Le Président Macky est à mi-mandat, mais on a comme l’impression que le Sénégal a encore du mal à prendre son envol sous son magistère…
Dès son accession à la magistrature suprême, le président de la République a adopté un nouveau modèle de développement qui permettra d’inscrire le Sénégal sur la trajectoire de l’émergence. Les orientations stratégiques définies dans le Plan Sénégal émergent (Pse), cadre de référence de notre politique économique et sociale sur le moyen et le long terme, guideront les initiatives à prendre pour traduire la vision du chef de l’Etat en actions et résultats tangibles exclusivement pour le bénéfice des populations. A partir de stratégies globales et systémiques du Pse, un important effort de réalisations a été mené au bout de deux années d’exécution, à travers les politiques sectorielles menées dans le sens à conférer au Sénégal sa place dans l’économie mondiale et répondre à la demande d’emploi, de formation, de bien-être de sa population, etc. Le financement de projets et programmes, au coeur de l’émergence, ainsi que des mesures hardies entreprises par le chef de l’Etat, ont permis la réalisation d’investissements structurants et d’appui aux services sociaux indispensables à la croissance durable.
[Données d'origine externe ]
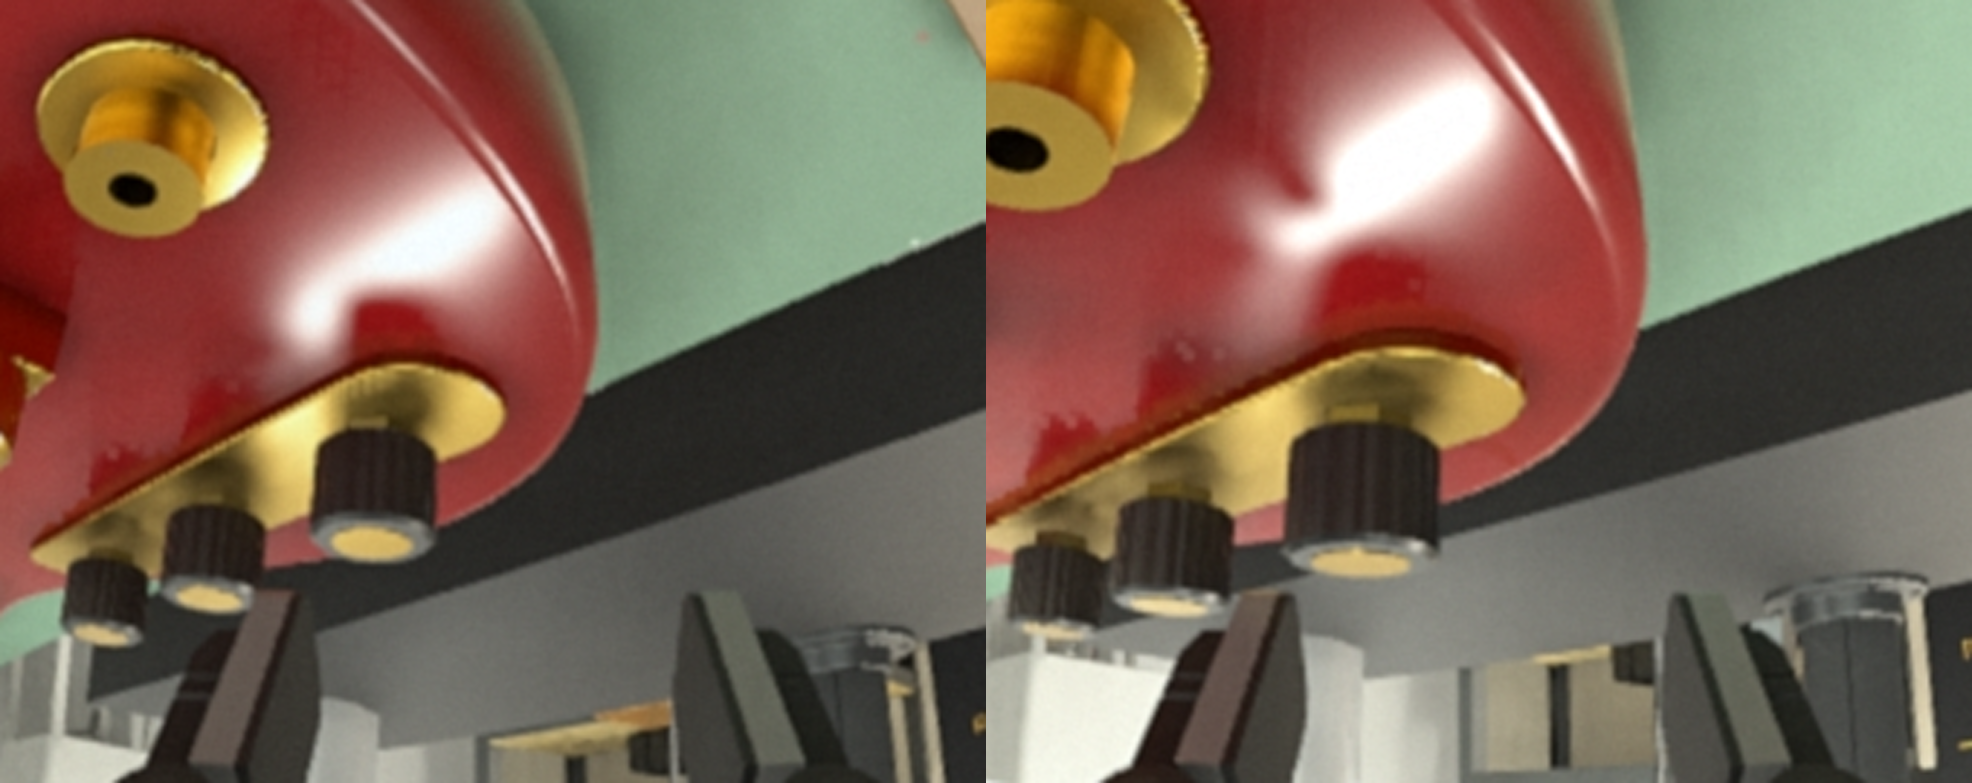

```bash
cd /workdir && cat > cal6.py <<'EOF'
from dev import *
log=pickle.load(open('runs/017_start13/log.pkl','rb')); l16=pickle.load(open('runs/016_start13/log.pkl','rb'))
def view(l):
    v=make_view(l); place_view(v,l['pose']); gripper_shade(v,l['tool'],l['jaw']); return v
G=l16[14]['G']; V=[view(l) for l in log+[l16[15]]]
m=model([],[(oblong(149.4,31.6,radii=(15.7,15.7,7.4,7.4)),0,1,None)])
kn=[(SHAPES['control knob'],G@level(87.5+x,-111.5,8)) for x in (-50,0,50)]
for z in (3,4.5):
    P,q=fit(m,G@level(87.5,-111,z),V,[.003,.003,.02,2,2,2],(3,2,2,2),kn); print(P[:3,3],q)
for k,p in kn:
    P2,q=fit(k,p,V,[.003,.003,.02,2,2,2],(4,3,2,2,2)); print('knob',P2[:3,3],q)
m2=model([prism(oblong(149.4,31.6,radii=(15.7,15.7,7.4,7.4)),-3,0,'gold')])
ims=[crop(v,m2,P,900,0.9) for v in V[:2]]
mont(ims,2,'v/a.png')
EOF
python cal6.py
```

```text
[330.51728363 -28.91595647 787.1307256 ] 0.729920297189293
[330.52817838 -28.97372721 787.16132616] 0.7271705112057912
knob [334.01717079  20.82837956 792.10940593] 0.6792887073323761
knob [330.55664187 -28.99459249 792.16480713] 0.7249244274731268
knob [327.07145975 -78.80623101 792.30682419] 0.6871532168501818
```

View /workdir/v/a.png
Ainsi, dans le domaine de l’agriculture, la nécessité d’assurer durablement de fortes productions agricoles pour permettre la réalisation des objectifs nationaux en matière de sécurité alimentaire, a favorisé la promotion des corridors céréaliers à travers notamment le Programme des domaines communautaires financé à hauteur de 100 milliards par la Bid. Les Domaines agricoles communautaires (Dac) vont ainsi fournir aux jeunes agriculteurs des espaces de production pérennes et d’échanges économiques de proximité. Dix Dac au total seront créés d’ici 2017 pour générer 300 000 emplois. A travers un programme national d’autosuffisance en riz, le Sénégal va injecter dans le secteur 32 milliards de F Cfa entre 2015 et 2016 pour atteindre une production de 1 080 000 tonnes de riz blanc. Ce qui permettra de freiner l’augmentation constante de la facture rizicole de notre pays qui s’élève à 200 milliards de F Cfa.
Sur le plan des infrastructures, le Sénégal a entrepris un vaste programme de construction de pistes rurales qui a pour objectif de contribuer à l’amélioration des conditions de vie en milieu rural à travers le désenclavement des Collectivités locales. Ainsi, 1200 km de pistes rurales seront construites grâce à un financement du Fond de l’Opep pour le développement international à hauteur de 5 milliards de F Cfa.